La cooperazione tra istituzioni di tutela dei diritti dei cittadini rappresenta uno degli strumenti più efficaci per rendere concreti i principi europei di accesso ai servizi e di protezione della persona. In questa prospettiva si inserisce la presentazione dell’opuscolo dell’Euregio “Salute senza confini”, avvenuta a Bolzano nei giorni scorsi.
La pubblicazione offre una guida pratica sui diritti delle pazienti e dei pazienti nell’Unione europea, sull’assistenza sanitaria transfrontaliera, sulla mobilità dei pazienti nell’Euregio Tirolo–Alto Adige–Trentino e sull’utilizzo della Tessera Europea di Assicurazione Malattia, fornendo anche risposte alle domande più frequenti e contatti utili per l’accesso ai servizi.
L’iniziativa nasce nell’ambito del progetto europeo Interreg Italia–Austria “Fit for Cooperation”, finanziato dall’Unione europea, e rappresenta un esempio concreto di come la difesa civica possa svolgere un ruolo proattivo nella costruzione di reti istituzionali e nella tutela dei diritti in ambito sanitario.
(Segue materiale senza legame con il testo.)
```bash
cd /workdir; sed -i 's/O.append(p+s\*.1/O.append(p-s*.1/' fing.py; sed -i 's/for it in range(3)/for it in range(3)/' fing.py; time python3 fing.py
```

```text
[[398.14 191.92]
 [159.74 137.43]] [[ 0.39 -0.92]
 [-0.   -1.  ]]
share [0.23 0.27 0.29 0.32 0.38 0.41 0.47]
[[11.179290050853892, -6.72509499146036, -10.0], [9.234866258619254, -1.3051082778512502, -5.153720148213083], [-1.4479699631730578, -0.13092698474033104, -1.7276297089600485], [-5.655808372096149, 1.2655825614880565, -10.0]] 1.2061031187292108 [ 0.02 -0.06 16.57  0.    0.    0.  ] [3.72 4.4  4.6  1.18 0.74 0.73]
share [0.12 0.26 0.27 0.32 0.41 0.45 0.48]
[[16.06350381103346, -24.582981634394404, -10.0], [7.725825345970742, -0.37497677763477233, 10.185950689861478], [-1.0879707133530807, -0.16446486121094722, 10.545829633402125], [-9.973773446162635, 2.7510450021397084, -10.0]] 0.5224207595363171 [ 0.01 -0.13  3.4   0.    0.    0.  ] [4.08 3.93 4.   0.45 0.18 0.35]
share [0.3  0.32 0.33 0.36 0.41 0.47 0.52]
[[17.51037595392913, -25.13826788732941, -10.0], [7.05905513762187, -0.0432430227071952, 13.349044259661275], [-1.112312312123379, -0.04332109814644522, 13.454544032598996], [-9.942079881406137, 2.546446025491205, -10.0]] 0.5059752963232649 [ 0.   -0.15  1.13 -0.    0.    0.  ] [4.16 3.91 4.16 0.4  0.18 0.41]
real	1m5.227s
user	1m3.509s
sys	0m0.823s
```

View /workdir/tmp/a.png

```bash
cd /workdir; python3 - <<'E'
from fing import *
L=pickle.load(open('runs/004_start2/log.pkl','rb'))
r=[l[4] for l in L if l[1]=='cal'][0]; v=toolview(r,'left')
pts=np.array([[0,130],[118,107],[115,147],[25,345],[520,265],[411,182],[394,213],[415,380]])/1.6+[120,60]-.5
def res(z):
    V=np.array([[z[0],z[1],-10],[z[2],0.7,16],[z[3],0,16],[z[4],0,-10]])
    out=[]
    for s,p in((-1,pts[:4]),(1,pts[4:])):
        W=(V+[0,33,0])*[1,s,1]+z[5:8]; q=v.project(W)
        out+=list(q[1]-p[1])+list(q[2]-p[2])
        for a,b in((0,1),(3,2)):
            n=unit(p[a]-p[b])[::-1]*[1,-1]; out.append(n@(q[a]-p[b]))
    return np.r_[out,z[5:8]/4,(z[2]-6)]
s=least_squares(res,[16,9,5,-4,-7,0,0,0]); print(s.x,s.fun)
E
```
Protagonisti del percorso sono stati il Garante per i diritti dei pazienti del Tirolo, Birger Rudisch, il Difensore civico della Provincia autonoma di Trento, Sandro Raimondi, il Difensore civico della Provincia autonoma di Bolzano, Veronika Meyer che hanno collaborato insieme a gruppi di auto e alle istituzioni dell’Euregio per sviluppare strumenti informativi comuni e facilmente accessibili ai cittadini.
Durante la presentazione, è stato sottolineato come la cooperazione tra le difese civiche dell’Euregio abbia consentito non solo di rafforzare il dialogo tra le amministrazioni, ma anche di rendere più semplice per i cittadini orientarsi nei servizi sanitari oltre confine, trasformando la collaborazione istituzionale in un beneficio concreto per le comunità.
Il progetto Fit for Cooperation (Fit4Co), promosso dall’Euregio Tirolo–Alto Adige–Trentino in collaborazione con l’Euregio Senza Confini (Carinzia–Friuli Venezia Giulia–Veneto) e finanziato dal programma Interreg VI-A Italia–Austria 2021–2027, mira a rendere le amministrazioni pubbliche sempre più preparate alla cooperazione transfrontaliera, riducendo gli ostacoli amministrativi e accompagnando lo sviluppo di iniziative comuni.
Tra ottobre 2024 e giugno 2025, 17 tandem progettuali hanno trasformato idee di collaborazione in progetti concreti. Tra questi, quello che ha coinvolto le difese civiche delle Province autonome di Bolzano e Trento e il Garante dei diritti dei pazienti del Tirolo rappresenta un esempio significativo di difesa civica come “ponte” tra istituzioni, territori e cittadini.
L’opuscolo, stampato in circa 3.700 copie, sarà distribuito attraverso difese civiche, rappresentanze dei pazienti, aziende sanitarie, studi medici, gruppi di auto-aiuto e servizi sociali, contribuendo a diffondere informazioni essenziali per l’accesso ai diritti sanitari nello spazio europeo.
Questa esperienza conferma come la difesa civica, anche attraverso la cooperazione internazionale e interregionale, possa anticipare bisogni, accompagnare i cittadini nell’accesso ai servizi pubblici e promuovere soluzioni condivise, rafforzando la dimensione europea della tutela dei diritti.